それを見て、まあ一緒に連れて行ってもいいかと、クローディアはヴァルターを手招きしようとしたのだけど。
「ヴァルターくん。ここに王都の有名なお菓子屋さんで買ってきたフルーツタルトがあるんです。良い子でお留守番できるなら、食べてもいいですよ」
ジルフレードの言葉を聞いて、ヴァルターの表情が一瞬で変わった。
「おれさま、実はとっても良い子なんだぞ。だからここでちゃんとお留守番できるの。くふふ、フルーツタルト、絶対食べるんだぞ!」
このもふもふ竜、相変わらず食いしん坊だった。ふんわりしたしっぽをぶんぶん振りながら、もふもふの両手を上げて踊っている。
ジルフレードがこちらにちらりと視線を向け、「行ってください」と促してきた。
「……行くか」
「うん」
ランドルフに手を引かれ、今度こそ闘技場に向かって歩きだす。
レンガの塀の向こうには真っ白な建物がある。どこまでも見栄えを重視しているような外観をしていて、綺麗だけれど全く闘技場という感じはしない。
ランドルフは華やかな装飾が眩しいその建物の中には入らず、赤茶色の塀に沿うようにして歩いていく。
そうして、小さな休憩所のような場所まで来ると足を止めた。
「ここだ」
ランドルフがそう呟いた瞬間、クローディアは思わず目を瞬かせた。
赤茶色のレンガの塀。そのすぐ傍にある柔らかな緑色の木々。ささやかな植え込み。その反対側には白い闘技場の壁がそびえ立ち、見上げれば青空が覗いている。足元は明るい灰色のタイルが規則正しく並び、奥の方には小さな木のベンチがひとつ置いてあった。
(私、この場所、知ってる……)
春の風がふわりとクローディアの髪をなびかせ、空高く吹き抜けていく。
そう、「あの日」もこんな青空の下で、柔らかな風が吹いていた。クローディアの頭の中に、遠い日の記憶が一気に甦ってくる。
(ここは、確か……)
――クローディア八歳、まだまだ幼かった頃。
騎士たちが腕を競うという武闘会を観戦するため、クローディアは家族と一緒に闘技場を訪れていた。騎士たちの戦いが一番よく見えて、なおかつ安全な王族専用の席に座り、試合を観戦する。
けれど、その試合は決して面白いものではなかった。クローディアはぷくっと頬を膨らませて不機嫌な顔になる。

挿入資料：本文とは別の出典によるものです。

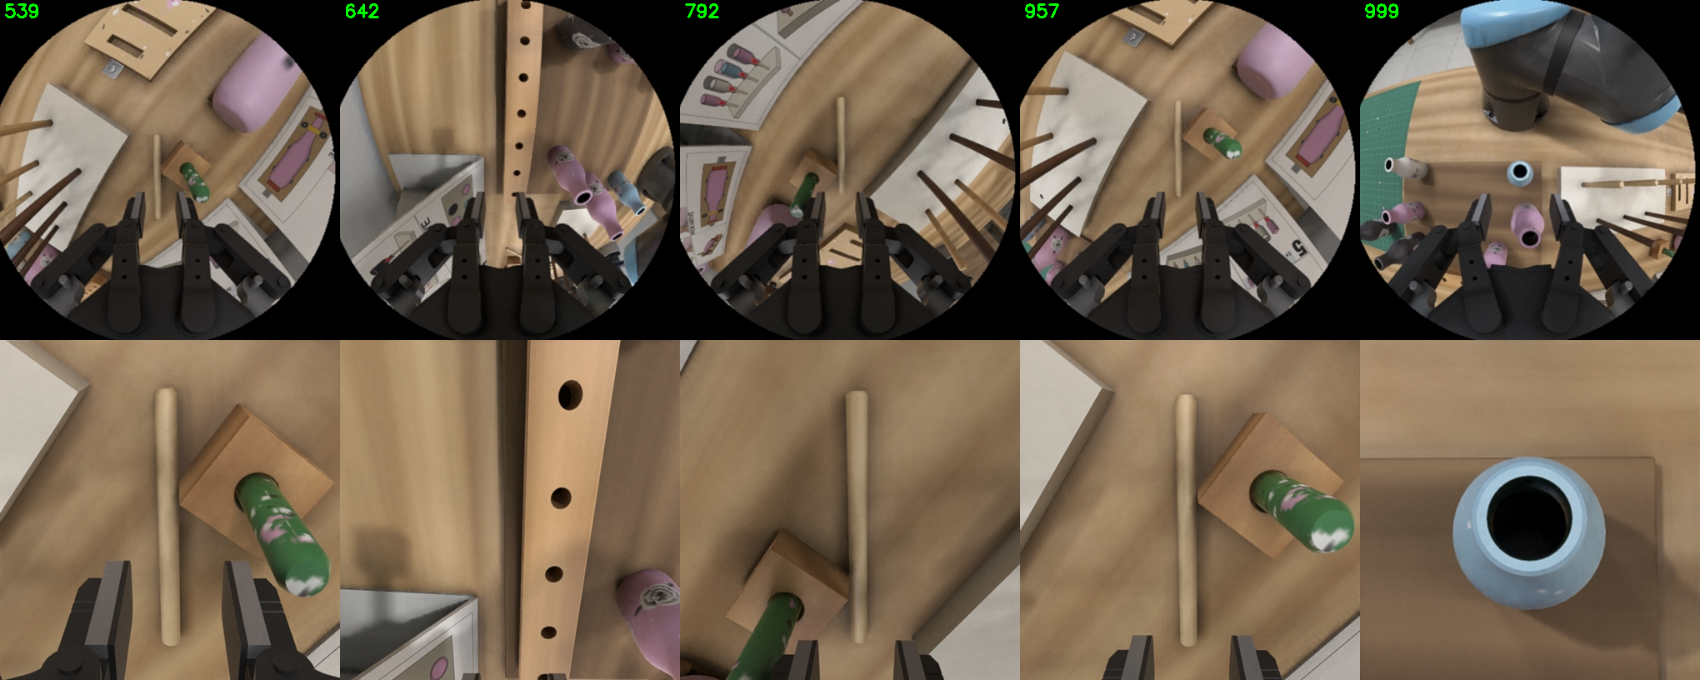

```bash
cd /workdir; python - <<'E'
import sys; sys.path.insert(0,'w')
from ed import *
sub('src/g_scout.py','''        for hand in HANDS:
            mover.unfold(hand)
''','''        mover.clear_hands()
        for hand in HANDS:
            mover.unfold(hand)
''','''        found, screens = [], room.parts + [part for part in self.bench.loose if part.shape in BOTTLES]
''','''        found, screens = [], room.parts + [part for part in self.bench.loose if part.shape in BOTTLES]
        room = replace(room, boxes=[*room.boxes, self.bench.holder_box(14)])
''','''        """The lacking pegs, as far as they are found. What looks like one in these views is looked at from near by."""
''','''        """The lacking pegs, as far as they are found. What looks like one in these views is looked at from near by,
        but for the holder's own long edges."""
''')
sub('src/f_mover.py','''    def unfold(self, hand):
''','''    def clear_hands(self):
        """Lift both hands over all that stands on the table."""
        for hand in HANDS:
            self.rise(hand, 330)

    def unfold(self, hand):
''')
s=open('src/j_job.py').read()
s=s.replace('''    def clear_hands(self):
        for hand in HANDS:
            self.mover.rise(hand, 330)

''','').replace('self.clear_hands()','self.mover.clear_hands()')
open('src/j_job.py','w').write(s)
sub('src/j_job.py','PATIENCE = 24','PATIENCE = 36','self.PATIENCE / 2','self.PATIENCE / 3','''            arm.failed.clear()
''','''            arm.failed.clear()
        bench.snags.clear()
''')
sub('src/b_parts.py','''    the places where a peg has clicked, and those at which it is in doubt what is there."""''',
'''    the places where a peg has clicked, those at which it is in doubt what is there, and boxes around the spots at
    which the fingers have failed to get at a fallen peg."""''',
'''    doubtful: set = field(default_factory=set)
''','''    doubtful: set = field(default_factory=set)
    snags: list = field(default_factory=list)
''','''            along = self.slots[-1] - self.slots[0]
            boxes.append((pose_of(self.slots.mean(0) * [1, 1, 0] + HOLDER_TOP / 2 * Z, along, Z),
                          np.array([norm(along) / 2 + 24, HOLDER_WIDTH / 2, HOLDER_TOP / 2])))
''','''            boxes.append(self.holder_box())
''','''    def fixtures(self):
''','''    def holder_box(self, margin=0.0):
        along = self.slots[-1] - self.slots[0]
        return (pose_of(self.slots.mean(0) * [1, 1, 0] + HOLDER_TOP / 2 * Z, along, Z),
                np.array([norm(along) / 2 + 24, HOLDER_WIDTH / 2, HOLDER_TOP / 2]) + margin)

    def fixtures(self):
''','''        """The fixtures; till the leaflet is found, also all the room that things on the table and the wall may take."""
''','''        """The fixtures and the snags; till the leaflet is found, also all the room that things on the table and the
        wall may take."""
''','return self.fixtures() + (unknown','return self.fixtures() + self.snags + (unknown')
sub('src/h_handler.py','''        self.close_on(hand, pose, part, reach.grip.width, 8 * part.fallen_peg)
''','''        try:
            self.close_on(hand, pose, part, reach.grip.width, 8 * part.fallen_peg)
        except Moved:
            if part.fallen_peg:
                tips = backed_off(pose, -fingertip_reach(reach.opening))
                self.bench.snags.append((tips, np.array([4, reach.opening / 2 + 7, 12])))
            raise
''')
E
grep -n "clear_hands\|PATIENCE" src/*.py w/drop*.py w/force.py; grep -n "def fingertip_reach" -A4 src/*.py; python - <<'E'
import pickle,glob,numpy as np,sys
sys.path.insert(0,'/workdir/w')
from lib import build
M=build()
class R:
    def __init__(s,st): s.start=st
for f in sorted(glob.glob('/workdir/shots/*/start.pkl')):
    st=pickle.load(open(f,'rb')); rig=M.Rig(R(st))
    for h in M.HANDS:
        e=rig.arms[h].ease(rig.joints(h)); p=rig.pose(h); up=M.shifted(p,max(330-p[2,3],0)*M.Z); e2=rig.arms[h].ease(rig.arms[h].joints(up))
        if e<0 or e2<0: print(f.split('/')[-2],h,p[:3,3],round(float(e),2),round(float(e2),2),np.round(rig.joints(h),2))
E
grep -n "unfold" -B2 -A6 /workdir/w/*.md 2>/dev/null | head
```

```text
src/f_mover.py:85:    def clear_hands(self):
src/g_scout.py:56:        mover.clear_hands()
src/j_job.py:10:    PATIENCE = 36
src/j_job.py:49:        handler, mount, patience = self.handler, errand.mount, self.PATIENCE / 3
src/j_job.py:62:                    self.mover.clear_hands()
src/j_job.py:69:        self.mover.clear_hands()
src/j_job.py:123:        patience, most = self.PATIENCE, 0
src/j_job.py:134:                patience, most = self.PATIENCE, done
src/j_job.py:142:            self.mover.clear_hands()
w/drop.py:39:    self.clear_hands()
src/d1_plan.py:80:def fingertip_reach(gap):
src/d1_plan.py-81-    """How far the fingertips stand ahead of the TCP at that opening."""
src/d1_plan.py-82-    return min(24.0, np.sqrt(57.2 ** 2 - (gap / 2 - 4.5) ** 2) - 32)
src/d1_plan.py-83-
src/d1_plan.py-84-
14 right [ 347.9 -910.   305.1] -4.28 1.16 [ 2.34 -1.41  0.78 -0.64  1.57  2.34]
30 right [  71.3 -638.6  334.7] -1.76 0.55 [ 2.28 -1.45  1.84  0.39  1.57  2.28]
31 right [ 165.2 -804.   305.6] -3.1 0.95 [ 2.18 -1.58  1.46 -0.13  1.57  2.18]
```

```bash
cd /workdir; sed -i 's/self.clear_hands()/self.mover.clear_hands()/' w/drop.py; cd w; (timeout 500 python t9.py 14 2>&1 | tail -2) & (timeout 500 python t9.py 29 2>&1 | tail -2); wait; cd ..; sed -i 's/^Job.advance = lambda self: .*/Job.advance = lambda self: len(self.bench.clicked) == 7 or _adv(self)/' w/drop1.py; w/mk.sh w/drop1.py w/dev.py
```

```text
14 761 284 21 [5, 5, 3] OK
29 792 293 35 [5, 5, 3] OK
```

試合をしている騎士は炎や水の魔法を華麗に操り、得意気な顔をしながら戦っている。
魔法と魔法がぶつかり合う激しい音。
大袈裟に飛び散る火花。
魔力のないクローディアにとって、それはとても不快なものだった。
こんなの騎士なんかじゃない。魔術師の戦い方だ。
だから、本物の騎士の戦い方をする青年が現れた時――クローディアは目を見開いた。